In which The Author goes for a wander

In W.W.W.W.W.W (Part 1) I outlined the ongoing ‘slight technical problem’ which prevents anyone from accessing the WiFi in Aberdare Wetherspoon. Yesterday I spent a couple of hours in Pontypridd. As my Facebook friends will have read, I’d really had a gutsful of people I kind-of know disturbing me when I was busy. I decided it was time to finally embark on my quest for Wifi in the various Wetherspoon pubs around South Wales.
There’s an odd ‘industrial hangover’ mentality in the Valleys which states that you can’t be ‘working’ unless you’re down a colliery, in a factory, wearing a uniform of some sort, dressed in overalls covered in cement, paint, and/or tarmac, sitting at a desk in an office, or standing behind the counter in a shop.
The Twenty-First Century concept of the Information Economy has yet to filter through the thick skulls of a fair number of people I’ve come across. The very notion that you might be working on something creative – something that calls for vocabulary and imagination and a fair amount of Tech know-how – has yet to make it into their lives. To these meatheads, creative people are either the sort of people who wear cravats and go to cocktail parties, or the sort of people they used to kick the crap out when they were teenagers. Or both.
The meatheads are mostly, but not exclusively, blokes. A lot of them are guys who apparently went to school at the same time as me. They insist on dragging me into pointless reminiscences about people I didn’t much care for at the time, and whom I haven’t knowingly seen since (at the very latest) the day we got our O level results, back in August 1982. Quite frankly, I’ve no idea who most of these blokes are. They all remember me, oddly enough. Perhaps I made a deep impression on their adolescent minds. Then again, maybe I just haven’t changed that much. Mind you, once they’ve shaved their heads they all look alike anyway. I’m going for the ‘James Burke in the Late 1970s’ look, personally – although (so far) I’ve drawn the line at the safari suit.

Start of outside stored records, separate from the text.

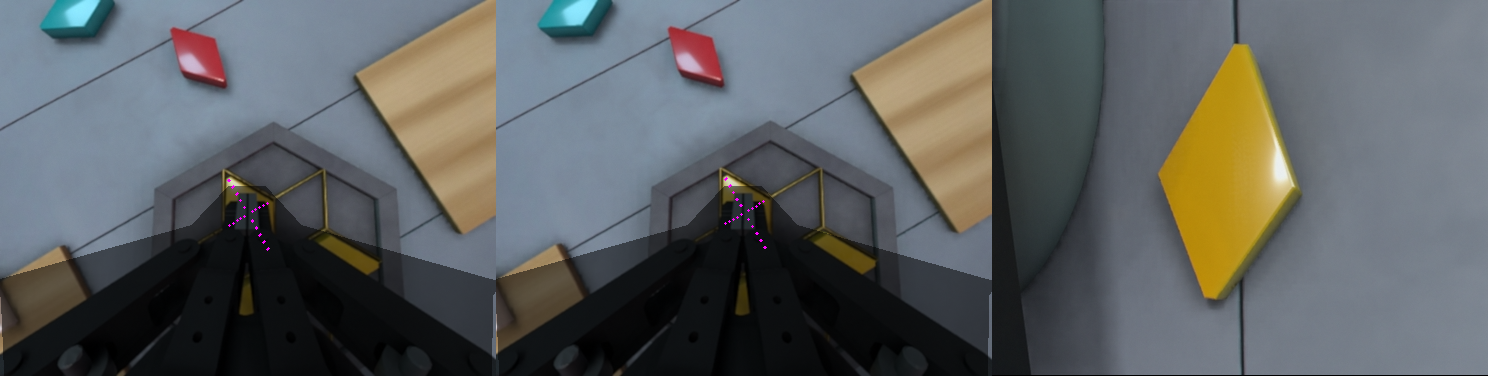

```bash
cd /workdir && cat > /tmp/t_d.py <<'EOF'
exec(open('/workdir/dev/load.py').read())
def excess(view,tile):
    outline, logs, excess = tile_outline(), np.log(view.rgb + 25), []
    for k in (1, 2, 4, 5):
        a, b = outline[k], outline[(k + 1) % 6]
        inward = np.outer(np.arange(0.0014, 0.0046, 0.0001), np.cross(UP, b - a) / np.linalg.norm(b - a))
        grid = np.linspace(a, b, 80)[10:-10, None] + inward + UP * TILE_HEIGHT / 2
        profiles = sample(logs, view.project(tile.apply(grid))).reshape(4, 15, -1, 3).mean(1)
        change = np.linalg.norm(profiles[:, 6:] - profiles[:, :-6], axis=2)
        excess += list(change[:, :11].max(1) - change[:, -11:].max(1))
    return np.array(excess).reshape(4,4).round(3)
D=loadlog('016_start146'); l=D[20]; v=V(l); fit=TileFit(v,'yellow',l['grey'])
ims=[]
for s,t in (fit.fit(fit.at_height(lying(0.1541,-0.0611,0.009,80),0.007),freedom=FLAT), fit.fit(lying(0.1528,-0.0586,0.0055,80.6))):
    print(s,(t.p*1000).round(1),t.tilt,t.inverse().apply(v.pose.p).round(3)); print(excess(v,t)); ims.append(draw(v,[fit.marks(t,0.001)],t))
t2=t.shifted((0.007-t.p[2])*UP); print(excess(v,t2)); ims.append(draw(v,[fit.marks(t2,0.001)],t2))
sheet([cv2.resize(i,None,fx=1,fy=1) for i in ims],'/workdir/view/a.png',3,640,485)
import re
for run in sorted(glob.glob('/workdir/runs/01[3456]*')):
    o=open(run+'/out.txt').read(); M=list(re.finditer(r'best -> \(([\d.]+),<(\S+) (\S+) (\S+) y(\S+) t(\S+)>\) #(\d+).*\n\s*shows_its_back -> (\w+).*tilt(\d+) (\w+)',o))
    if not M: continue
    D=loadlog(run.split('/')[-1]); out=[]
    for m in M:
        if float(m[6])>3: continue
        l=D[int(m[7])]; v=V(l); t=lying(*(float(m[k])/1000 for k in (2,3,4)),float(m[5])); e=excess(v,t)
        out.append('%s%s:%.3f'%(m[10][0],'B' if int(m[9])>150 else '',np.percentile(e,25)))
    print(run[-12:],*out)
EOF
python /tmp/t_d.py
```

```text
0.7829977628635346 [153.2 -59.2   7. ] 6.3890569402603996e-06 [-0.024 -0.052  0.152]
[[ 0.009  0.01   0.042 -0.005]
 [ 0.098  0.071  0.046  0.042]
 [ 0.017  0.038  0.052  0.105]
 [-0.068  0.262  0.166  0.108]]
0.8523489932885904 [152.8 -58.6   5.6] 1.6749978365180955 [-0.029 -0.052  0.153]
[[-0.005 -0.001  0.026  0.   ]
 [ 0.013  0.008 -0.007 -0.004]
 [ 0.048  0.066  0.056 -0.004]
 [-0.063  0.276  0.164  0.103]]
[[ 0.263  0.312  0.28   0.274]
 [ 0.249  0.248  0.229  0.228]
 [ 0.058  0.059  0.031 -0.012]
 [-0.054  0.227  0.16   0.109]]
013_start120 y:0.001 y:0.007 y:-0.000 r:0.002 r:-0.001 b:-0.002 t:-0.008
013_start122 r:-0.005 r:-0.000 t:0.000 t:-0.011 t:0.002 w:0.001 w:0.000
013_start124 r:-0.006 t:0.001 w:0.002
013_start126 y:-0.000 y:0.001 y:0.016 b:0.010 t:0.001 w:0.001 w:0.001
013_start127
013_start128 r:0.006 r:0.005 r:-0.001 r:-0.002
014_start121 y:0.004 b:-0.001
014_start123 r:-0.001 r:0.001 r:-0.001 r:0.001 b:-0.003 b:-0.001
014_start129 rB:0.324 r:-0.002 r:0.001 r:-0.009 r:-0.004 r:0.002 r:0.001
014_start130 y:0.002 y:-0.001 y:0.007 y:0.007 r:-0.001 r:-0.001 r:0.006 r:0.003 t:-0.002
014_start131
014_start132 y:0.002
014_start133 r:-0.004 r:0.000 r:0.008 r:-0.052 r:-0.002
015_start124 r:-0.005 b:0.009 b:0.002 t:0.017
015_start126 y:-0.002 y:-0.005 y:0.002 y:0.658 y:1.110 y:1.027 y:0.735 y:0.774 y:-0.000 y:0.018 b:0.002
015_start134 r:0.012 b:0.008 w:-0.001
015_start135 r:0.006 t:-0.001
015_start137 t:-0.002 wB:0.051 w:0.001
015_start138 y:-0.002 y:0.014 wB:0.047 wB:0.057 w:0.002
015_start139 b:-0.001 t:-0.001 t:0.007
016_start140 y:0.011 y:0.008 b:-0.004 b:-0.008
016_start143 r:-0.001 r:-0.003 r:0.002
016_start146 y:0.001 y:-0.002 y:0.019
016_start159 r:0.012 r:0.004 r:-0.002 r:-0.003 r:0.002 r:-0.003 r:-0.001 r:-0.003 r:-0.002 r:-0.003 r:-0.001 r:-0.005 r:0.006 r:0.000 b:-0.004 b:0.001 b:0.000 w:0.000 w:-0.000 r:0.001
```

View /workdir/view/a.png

Some of the others are the pub bores I first mentioned in Freaks, Geeks and Space Invaders, and who seem to multiply with each passing day. Some of them are the older alcoholics, the Time Loopers who don’t realise that every day is Groundhog Day. Sometimes, only Rhian, Martin H. and I are the only people in the Prince who are aware that the sun has set at least once, and subsequently risen on a new day. Everyone else is trapped in the Time Loop.
I’m also convinced that I’ve got at least one stalker.
I’m serious.
He’s a guy named Mike, whom I first encountered in Aberdare Library. I was in there one afternoon, a year or more ago, when this chap rocked up to one of the PCs and started typing. After a while I decided to sneak a glance at what he was typing. To my amusement, he was typing the same piece over and over, deleting the whole thing whenever he made a mistake and starting again. I made a wry comment about it on Facebook, suggesting that maybe I should volunteer my Tech Support skills and show him where the Delete and Backspace keys were. But it was more fun to watch him crash back to Square One every few minutes, so I kept my emergency fund of IT knowledge to myself.
It wasn’t until several such encounters had passed that I was drafted in to help. Steven G., the Reference Librarian, as I’ve noted previously, is a fount of knowledge and wisdom when it comes to local history – but he’s strictly a child of the Paper Age. Mike had encountered a small problem, and Steven asked me if I knew of a way around it. (I think he was trying to type an accented character using the standard QWERTY layout, and between them they’d got themselves into a knot.) I had to show them how to access the extended character menu, for which I earned Brownie Points and a free printout of the weekend crossword.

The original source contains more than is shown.